Happy 100th Birthday, IBM!

Geek Culture

One hundred years ago today, three companies merged to become the Computing Tabulating Recording (CTR) Corporation. At the time, the business manufactured and sold a number of different machines, ranging from time recorders to food slicers. Thirteen years later, CTR had hired a new leader and adopted a new moniker, leading to a century of success and innovation.

Today, International Business Machines — IBM — is an international computer company and a top-10 firm. Benefiting from nine research labs scattered around the globe, “Big Blue” holds more patents than any other U.S. technology company. In 1972, designer Paul Rand gave IBM its visual identity with the 8-bars logo.

The 100-year-old company is celebrating the milestone in style, with a resource-laden website and a new book highlighting the century of innovation. The company released a 13-minute film recapping that storied history year-by-year. The short movie features one hundred people, each presenting a different IBM achievement from the year they were born, from oldest to youngest.

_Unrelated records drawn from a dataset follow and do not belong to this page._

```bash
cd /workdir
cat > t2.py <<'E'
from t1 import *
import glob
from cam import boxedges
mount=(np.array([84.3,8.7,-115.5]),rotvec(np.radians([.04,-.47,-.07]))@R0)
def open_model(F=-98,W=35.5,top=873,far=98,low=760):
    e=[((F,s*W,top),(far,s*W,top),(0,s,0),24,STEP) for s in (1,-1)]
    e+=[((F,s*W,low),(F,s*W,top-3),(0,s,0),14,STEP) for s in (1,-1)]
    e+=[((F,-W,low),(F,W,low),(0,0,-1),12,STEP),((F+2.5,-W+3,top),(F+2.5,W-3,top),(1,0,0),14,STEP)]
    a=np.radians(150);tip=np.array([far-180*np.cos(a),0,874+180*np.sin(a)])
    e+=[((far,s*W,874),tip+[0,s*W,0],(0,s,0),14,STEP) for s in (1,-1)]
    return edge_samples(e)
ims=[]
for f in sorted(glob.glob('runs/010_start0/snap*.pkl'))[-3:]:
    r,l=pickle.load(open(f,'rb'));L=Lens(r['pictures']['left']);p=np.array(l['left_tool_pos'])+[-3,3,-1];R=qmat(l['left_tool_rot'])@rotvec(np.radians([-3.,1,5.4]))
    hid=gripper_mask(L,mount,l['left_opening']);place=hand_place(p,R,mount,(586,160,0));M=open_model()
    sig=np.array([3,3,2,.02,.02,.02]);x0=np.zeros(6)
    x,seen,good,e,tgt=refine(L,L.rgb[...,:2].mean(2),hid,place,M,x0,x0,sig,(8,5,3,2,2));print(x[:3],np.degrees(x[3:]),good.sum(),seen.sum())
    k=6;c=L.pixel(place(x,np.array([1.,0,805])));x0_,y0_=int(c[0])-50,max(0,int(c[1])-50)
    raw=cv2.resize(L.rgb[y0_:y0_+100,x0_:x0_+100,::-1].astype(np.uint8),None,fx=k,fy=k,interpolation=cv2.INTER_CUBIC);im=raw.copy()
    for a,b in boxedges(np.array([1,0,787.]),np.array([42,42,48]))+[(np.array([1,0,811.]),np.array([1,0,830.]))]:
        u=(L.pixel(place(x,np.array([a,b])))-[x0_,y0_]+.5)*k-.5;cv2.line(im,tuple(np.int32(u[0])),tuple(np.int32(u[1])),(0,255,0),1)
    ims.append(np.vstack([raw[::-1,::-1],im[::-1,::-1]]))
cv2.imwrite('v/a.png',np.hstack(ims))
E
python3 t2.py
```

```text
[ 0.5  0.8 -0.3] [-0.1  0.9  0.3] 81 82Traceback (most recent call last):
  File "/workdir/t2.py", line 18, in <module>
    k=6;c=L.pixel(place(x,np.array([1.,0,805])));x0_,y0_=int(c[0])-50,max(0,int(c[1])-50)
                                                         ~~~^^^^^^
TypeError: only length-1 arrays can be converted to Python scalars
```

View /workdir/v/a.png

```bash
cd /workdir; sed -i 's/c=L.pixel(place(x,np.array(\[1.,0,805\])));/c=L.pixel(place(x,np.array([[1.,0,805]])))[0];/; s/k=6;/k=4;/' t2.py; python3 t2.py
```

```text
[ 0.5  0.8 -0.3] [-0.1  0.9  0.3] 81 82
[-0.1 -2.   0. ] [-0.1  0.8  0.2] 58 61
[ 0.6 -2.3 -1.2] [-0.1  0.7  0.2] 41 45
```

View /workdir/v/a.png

President Thomas Watson got that long list going early on by instilling the slogan “THINK” and signature strong customer service into corporate culture. Over the decades, IBM equipment has powered Social Security, learned to play checkers, facilitated plane reservations, helped land men on the moon, and beat humans at Jeopardy! Watson, the natural-language analytical computer who did the winning, earned a Webby Award for “Person of the Year” on Monday. IBM scientists also invented FORTRAN and put barcodes on inventory.

One of the things IBM did not give the world, however, is the inspiration for the malfunctioning computer in 2001: A Space Odyssey. HAL is short for “Heuristic Algorithmic,” and the one-letter offset with IBM is purely coincidental.

In addition to the celebratory reflection on where they’ve been, IBM is also giving back. Since the start of the year, IBMers have donated over 2.5 million hours to 5,000 service projects in 120 countries.

Congratulations, IBM, on a century of advancing technology.